Bayu mengatakan, pemilihan kepala daerah (pilkada) tidak langsung justru mempermudah melanggengkan politik dinasti dan menihilkan kemungkinan munculnya calon-calon kepala daerah yang berkualitas, baik secara pribadi maupun program kerjanya. Hal demikian akan mengurangi peluang rakyat memperoleh kepala daerah berkualitas dan menikmati pembangunan yang sesuai harapan rakyat.
Ketua Komisi Pemilihan Umum Arief Budiman mengatakan, alasan banyak pihak yang menyatakan bahwa pilkada langsung menghabiskan biaya tinggi adalah tidak tepat. Menurut dia, sudah banyak komponen dalam tahapan pilkada yang pembiayaannya ditanggung oleh negara, seperti alat peraga kampanye.

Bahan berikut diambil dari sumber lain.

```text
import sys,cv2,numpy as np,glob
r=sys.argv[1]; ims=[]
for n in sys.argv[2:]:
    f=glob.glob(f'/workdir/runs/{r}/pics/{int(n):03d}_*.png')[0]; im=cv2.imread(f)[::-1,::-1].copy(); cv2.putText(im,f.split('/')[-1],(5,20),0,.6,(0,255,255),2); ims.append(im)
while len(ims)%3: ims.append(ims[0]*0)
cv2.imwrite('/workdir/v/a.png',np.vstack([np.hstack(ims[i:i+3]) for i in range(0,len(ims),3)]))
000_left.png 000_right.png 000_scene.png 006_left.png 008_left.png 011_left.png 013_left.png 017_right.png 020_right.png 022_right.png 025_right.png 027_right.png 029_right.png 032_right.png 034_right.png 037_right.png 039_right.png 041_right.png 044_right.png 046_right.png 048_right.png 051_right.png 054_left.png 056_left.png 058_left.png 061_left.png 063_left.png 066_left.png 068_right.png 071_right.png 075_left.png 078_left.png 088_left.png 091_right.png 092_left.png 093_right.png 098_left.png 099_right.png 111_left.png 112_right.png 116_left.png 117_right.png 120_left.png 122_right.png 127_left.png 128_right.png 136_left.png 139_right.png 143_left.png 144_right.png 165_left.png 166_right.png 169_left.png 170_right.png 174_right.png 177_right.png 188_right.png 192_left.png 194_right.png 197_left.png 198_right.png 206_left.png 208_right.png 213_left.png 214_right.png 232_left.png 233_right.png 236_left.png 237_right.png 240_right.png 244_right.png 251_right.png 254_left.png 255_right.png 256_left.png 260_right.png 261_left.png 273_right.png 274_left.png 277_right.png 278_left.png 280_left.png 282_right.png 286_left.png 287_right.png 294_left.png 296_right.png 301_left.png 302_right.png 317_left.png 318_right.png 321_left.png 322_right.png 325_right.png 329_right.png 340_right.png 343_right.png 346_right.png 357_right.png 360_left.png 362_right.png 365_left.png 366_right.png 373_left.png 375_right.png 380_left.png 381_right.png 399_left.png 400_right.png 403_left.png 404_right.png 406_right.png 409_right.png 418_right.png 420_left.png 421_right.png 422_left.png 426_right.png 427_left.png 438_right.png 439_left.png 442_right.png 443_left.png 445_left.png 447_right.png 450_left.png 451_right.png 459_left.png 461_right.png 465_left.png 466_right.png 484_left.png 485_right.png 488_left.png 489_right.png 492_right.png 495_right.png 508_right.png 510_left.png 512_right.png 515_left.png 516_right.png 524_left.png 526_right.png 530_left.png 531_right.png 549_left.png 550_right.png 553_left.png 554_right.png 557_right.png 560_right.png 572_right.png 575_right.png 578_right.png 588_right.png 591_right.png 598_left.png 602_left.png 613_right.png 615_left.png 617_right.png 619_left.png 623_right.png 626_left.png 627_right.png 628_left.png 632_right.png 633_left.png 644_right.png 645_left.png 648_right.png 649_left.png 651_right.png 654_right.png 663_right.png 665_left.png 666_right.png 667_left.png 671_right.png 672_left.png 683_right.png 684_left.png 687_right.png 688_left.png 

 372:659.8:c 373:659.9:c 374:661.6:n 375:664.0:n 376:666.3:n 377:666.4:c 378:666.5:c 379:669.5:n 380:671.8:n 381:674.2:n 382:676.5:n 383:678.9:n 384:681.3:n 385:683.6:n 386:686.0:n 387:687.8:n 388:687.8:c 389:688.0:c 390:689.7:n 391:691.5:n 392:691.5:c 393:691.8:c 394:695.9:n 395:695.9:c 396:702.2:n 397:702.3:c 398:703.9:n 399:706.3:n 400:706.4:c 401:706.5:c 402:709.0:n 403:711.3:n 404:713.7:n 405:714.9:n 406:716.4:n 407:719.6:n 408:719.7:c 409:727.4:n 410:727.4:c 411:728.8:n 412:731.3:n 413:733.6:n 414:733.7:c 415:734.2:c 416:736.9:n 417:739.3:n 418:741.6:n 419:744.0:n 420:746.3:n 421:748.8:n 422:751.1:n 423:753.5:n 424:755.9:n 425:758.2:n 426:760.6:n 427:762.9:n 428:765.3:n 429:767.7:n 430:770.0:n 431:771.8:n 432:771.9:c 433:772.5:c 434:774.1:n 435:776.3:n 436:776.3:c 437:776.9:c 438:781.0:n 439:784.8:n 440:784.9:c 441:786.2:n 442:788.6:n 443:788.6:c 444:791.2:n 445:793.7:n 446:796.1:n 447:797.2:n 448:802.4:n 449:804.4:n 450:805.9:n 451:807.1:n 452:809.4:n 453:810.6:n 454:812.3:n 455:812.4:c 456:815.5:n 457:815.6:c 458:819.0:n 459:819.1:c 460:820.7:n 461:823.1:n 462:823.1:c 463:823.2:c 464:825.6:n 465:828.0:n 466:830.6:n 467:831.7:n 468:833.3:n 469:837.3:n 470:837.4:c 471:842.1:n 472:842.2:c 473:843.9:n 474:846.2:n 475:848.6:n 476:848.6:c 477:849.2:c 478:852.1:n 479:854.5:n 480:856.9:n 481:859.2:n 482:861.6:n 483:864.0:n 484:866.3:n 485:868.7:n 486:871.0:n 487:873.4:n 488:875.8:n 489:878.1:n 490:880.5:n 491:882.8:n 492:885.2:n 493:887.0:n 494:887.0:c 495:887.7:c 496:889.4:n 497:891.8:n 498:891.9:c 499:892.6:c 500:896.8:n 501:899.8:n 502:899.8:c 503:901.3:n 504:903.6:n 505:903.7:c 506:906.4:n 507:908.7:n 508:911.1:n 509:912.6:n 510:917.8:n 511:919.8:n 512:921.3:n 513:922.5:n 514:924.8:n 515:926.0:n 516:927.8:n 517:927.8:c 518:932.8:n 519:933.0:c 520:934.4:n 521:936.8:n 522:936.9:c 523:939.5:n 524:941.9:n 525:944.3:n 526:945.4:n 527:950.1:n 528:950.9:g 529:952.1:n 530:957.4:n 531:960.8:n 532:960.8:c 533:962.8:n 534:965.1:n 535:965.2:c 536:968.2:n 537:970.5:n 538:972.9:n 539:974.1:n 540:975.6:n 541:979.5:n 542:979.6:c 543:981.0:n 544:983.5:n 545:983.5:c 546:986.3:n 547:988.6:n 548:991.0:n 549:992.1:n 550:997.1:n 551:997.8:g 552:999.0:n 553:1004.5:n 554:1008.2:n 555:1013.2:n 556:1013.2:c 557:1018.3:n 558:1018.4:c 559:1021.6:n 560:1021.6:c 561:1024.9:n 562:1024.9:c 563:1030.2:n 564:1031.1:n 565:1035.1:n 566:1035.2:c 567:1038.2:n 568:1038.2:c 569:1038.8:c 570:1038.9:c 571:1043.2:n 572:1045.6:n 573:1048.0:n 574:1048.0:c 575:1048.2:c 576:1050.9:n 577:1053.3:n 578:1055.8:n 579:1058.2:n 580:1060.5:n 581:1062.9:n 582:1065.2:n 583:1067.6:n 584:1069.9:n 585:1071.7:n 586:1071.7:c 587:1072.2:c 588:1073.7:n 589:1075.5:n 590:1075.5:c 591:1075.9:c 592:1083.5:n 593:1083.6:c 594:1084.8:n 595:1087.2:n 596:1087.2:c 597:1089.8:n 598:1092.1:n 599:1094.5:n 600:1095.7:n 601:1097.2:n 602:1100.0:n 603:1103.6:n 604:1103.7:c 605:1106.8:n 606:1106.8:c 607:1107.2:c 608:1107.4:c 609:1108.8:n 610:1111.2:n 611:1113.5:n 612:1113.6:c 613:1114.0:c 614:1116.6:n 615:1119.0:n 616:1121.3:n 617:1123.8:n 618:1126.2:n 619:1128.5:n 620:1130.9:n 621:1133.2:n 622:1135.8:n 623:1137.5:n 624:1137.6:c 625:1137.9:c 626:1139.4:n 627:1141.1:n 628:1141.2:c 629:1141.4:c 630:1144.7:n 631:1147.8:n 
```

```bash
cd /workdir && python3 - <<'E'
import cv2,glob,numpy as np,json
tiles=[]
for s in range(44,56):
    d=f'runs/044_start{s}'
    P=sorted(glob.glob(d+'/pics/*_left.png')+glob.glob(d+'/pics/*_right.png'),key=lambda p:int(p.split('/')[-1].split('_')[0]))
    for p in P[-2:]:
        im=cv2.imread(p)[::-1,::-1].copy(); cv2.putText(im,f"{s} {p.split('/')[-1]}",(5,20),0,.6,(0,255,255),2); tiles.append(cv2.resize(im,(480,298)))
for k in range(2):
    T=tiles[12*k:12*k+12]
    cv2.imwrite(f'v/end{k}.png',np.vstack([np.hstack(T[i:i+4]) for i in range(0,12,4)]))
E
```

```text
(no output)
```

Makin membaiknya tingkat kesadaran pemilih untuk memilih calon-calon yang berkualitas dari segi program juga dinilai Arief membuktikan bahwa penyelenggaraan pilkada langsung cukup mampu menekan politik uang. Meski tidak hilang 100 persen, kata Arief, pilkada langsung membuat calon kepala daerah ragu menggunakan politik uang untuk meraup suara pemilih.
Jalan pintas
Direktur Eksekutif Pusat Studi Konstitusi (Pusako) Universitas Andalas, Padang, Feri Amsari mengatakan, kekhawatiran partai politik terhadap pilkada langsung adalah karena partai politik tidak memiliki kader yang populer.
Partai politik yang tidak memiliki kader yang populer di kalangan masyarakat akan kesulitan untuk berkontestasi dalam pilkada langsung. Hal ini mendorong partai politik melontarkan wacana pilkada melalui DPRD sebagai jalan pintas untuk berkuasa.